If you want to build bigger hamstrings and glutes, you’re going to have to perform more exercises than just Squats and Leg Curls. You may even have to add a second leg-training day, if these muscle groups are a lagging area for you.
Don’t worry though, in this article I’ll explain exactly what you need to be doing to grow those lagging areas.
Hamstrings & Glutes 101: Activation & Anatomy
Now, we all know where our hamstrings and glutes are located but I know many of you are wondering why I am grouping these two muscles groups together versus examining them separately, like I usually do.
Well, the reason is that these muscles are created to work together. Your body prefers to activate the glutes in conjunction with your hamstrings and as a result, this is the way you should be training these muscles, to maximize muscle growth and performance.

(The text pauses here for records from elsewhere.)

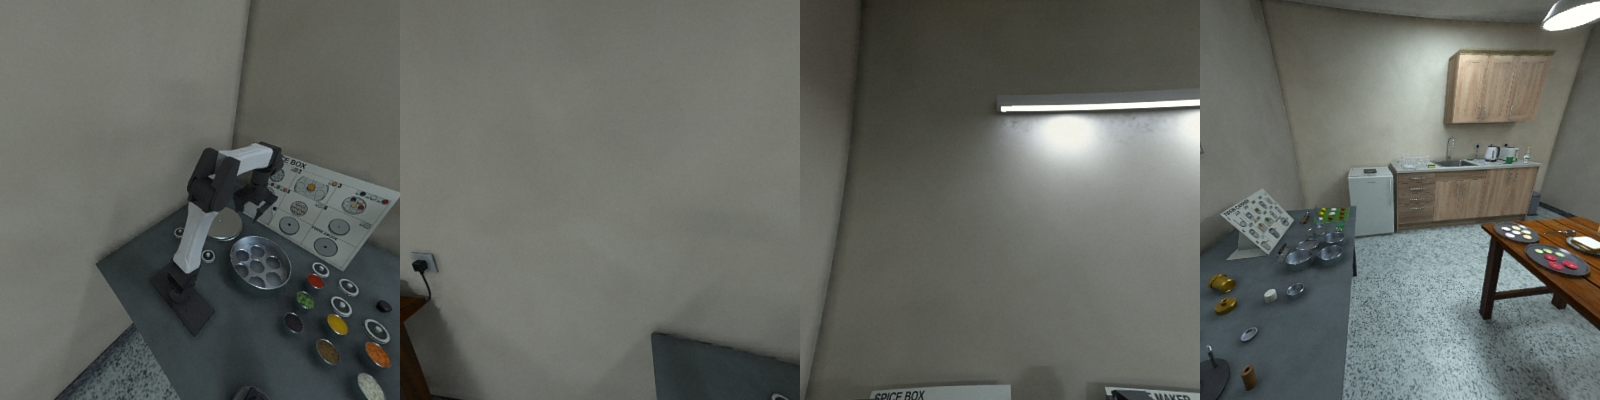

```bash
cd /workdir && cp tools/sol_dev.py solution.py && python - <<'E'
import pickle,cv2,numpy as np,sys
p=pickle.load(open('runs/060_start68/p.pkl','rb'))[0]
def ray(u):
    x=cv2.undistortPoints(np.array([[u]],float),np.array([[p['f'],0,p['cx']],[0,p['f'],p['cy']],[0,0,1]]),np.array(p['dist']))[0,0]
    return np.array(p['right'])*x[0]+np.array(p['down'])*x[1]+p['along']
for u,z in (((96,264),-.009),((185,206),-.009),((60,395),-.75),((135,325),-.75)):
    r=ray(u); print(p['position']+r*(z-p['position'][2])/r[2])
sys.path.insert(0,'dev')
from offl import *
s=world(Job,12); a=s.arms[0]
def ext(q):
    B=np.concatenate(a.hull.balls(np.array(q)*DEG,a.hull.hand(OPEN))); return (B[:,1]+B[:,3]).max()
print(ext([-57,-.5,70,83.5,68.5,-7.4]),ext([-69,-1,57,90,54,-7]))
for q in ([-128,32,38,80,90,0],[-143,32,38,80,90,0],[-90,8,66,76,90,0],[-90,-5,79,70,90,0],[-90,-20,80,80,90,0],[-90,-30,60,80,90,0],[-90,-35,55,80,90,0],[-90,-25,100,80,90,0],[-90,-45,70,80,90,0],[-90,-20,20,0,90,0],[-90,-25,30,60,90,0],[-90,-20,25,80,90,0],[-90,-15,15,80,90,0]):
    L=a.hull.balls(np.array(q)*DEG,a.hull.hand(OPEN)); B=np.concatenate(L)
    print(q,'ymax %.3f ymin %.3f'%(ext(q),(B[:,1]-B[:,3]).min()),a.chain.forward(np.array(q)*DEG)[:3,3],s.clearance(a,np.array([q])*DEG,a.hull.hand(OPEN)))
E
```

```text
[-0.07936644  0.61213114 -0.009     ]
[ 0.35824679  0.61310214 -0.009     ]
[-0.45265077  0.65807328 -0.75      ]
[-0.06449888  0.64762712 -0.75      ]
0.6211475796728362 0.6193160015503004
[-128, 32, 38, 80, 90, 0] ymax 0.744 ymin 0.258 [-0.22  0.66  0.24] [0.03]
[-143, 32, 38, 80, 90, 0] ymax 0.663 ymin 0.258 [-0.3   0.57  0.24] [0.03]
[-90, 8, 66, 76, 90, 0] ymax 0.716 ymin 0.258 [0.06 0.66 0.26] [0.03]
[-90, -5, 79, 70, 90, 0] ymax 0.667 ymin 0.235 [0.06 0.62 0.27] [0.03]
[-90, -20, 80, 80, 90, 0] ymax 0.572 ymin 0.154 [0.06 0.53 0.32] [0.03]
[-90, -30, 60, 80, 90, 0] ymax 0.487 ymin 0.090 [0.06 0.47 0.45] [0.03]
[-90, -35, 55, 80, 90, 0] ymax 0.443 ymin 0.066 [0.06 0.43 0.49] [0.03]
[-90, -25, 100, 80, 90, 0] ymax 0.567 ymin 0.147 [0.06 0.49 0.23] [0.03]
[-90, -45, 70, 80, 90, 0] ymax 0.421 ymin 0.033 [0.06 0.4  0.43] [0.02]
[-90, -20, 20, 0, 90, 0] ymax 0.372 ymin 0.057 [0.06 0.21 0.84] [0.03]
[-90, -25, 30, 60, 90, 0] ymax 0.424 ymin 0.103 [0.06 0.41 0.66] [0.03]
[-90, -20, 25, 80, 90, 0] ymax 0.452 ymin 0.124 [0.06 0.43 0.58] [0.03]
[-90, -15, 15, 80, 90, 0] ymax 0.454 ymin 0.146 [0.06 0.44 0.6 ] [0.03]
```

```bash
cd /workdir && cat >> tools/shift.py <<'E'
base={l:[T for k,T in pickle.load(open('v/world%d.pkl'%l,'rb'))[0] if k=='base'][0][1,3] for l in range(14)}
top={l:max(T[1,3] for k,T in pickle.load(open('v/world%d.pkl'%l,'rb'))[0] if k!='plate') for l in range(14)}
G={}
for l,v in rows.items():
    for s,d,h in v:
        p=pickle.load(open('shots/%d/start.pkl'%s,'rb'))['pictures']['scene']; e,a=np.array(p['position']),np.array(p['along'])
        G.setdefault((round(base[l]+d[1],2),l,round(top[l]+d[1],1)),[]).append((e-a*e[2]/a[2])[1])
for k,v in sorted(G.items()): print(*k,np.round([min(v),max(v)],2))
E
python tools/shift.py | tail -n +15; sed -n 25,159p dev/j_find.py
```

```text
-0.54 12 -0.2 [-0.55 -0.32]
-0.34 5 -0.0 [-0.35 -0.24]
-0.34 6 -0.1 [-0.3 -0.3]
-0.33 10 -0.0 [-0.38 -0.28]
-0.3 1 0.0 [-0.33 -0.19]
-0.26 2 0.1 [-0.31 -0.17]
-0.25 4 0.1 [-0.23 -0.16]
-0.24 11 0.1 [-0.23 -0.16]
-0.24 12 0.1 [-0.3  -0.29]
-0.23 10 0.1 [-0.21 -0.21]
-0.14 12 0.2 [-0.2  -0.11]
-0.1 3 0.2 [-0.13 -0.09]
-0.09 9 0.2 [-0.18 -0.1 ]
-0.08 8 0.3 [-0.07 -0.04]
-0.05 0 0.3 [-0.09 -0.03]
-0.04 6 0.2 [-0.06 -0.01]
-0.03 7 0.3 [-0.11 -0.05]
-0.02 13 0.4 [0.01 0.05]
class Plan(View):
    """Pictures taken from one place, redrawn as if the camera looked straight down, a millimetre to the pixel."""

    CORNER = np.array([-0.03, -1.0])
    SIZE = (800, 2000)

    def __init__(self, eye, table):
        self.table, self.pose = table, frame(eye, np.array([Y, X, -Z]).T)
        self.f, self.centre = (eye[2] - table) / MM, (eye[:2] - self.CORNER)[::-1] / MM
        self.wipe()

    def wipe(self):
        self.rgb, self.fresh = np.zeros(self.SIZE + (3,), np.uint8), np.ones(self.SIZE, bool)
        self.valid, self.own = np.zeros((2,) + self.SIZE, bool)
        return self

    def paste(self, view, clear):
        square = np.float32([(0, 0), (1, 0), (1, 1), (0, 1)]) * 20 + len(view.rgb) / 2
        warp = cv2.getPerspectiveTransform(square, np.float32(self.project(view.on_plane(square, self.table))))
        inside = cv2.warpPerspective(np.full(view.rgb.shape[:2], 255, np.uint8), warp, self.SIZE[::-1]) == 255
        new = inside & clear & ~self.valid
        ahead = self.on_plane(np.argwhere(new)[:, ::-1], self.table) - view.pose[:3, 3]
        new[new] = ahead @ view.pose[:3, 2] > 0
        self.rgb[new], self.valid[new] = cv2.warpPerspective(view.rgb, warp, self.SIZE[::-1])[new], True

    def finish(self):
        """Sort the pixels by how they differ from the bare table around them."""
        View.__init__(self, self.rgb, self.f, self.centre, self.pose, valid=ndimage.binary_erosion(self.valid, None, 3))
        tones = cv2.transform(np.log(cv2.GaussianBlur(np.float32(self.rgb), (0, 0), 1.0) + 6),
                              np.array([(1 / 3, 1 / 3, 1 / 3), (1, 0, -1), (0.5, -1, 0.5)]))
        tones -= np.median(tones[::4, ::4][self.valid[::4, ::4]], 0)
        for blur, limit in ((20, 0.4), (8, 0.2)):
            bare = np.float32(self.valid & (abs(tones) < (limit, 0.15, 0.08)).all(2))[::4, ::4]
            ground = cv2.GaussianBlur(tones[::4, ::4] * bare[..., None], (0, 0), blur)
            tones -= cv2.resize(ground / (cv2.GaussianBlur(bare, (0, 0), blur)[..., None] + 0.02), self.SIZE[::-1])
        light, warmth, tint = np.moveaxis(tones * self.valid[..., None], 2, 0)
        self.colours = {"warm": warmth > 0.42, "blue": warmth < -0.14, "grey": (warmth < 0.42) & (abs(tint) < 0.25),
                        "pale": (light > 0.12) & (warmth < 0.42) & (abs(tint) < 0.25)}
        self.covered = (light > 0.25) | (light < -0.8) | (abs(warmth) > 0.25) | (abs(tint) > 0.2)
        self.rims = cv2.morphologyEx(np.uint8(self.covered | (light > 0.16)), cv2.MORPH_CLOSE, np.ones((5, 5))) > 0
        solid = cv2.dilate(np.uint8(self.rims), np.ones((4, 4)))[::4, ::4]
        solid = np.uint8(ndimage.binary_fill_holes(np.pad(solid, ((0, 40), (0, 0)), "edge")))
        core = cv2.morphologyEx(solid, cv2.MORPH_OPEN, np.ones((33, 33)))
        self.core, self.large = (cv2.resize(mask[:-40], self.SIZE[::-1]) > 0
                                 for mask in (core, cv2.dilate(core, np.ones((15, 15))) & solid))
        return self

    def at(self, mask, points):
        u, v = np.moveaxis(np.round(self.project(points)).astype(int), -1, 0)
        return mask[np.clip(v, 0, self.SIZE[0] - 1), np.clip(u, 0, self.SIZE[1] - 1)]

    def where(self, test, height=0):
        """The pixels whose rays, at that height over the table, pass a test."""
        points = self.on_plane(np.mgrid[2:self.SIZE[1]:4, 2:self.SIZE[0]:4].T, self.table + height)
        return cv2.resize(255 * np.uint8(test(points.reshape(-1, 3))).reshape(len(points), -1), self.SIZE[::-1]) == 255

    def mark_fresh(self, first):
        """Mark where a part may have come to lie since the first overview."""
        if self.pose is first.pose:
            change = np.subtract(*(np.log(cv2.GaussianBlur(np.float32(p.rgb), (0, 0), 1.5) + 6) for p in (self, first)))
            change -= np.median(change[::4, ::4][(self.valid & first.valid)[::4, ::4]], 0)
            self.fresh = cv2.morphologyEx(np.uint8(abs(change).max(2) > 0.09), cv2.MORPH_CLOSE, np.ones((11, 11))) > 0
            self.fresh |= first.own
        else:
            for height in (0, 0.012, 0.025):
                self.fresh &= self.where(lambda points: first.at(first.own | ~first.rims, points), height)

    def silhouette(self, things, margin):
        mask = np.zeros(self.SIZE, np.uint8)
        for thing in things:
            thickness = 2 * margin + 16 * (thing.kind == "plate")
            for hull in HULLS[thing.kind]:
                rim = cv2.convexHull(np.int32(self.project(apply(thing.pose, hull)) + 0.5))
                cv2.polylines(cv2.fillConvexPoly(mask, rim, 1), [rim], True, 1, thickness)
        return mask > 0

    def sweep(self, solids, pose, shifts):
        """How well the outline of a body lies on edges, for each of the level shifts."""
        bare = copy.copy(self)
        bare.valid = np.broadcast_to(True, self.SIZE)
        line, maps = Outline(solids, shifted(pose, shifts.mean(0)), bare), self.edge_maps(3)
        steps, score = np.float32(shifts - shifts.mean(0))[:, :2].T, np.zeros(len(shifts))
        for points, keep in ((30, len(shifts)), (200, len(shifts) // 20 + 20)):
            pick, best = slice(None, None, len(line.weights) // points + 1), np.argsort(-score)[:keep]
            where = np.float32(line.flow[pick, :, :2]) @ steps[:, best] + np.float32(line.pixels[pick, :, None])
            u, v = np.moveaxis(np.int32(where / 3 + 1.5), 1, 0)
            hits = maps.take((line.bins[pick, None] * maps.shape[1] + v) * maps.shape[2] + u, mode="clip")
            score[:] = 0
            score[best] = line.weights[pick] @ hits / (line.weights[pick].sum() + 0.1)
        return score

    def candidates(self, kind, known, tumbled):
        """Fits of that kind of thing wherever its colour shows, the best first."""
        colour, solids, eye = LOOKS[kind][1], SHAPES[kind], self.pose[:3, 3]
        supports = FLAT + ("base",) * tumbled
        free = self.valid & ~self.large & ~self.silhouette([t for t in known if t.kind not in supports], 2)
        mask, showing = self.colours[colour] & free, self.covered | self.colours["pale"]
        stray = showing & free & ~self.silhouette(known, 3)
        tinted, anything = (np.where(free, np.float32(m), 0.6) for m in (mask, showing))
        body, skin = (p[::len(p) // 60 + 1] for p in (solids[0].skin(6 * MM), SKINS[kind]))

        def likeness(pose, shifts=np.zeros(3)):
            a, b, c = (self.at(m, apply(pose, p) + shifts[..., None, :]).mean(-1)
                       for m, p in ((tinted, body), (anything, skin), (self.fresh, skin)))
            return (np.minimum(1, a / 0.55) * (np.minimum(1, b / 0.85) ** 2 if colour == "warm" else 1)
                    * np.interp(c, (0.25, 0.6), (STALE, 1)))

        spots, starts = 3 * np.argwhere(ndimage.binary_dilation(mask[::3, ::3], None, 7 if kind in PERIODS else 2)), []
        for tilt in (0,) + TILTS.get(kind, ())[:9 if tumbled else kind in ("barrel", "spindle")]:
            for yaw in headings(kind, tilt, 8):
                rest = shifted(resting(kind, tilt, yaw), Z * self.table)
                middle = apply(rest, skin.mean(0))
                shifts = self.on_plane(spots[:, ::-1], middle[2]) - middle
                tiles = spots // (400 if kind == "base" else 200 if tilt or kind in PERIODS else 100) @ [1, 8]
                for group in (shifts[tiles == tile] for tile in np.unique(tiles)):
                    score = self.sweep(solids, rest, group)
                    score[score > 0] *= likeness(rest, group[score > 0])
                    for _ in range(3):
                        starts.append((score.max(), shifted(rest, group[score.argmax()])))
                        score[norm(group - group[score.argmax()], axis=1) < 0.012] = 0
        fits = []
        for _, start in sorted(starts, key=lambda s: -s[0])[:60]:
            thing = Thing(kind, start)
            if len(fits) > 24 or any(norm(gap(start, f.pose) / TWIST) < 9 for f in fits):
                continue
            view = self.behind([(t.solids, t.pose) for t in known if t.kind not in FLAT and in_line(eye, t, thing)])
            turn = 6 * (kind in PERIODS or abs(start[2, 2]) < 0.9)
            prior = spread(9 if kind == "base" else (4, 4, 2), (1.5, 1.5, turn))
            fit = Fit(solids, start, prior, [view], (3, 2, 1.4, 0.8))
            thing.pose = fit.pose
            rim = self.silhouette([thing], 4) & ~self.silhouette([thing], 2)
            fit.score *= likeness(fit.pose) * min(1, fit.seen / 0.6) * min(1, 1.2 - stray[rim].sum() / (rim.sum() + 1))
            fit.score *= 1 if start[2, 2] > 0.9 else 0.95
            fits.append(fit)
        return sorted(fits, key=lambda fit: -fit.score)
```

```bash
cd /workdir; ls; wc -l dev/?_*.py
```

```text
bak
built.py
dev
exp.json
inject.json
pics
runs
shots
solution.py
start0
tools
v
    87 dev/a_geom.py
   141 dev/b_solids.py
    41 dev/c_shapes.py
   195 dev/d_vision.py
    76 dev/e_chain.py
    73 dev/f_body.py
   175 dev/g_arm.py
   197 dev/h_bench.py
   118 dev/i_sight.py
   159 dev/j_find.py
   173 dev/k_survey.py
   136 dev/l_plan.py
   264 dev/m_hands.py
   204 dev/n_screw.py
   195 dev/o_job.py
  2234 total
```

And believe or not, failure to do so, could lead to pain or even a serious injury. Why?
Well, let’s say you’re only performing leg curls to train your hamstrings, right? After a while, this will effectively teach your hamstrings to fire independently of your glutes, which will detrimentally affect the power and explosiveness of your hips, leading to weaknesses on exercises such as Squats and Deadlifts.
Then as a result of not receiving support from your glutes as you lift heavier weights, your hamstrings start to become overloaded during these exercises and this can lead to a pull or a tear.
So, with that in mind, which exercises are best to keep your glutes and hamstrings working together?
Hamstrings & Glutes 101: The Exercises
The Glute Bridge
Setting up for this exercise isn’t the most fun but I can’t stress enough how important this movement is for lower body strength and injury prevention. Also, if done correctly, you will build insane strength in your glutes and hamstrings, while also reducing pain and stress on your lower back.
Now, as for how to properly perform the Glute Bridge. The first thing to always remember is that you’re not just laying on the floor. The goal here is to compact your body as much as you can, to maximize the driving force coming from your hips into the barbell.
So once on the ground, pack your shoulders, bring your feet as close as you can to your butt and make sure your lower back is FLAT. Lastly, be sure to lock out your elbows as you push the bar into your thighs.
From here, take a deep breath, brace your core and explosively lift the weight off the floor. If you do it right, you should feel an insane contraction in your glutes and hamstrings at the top of each repetition!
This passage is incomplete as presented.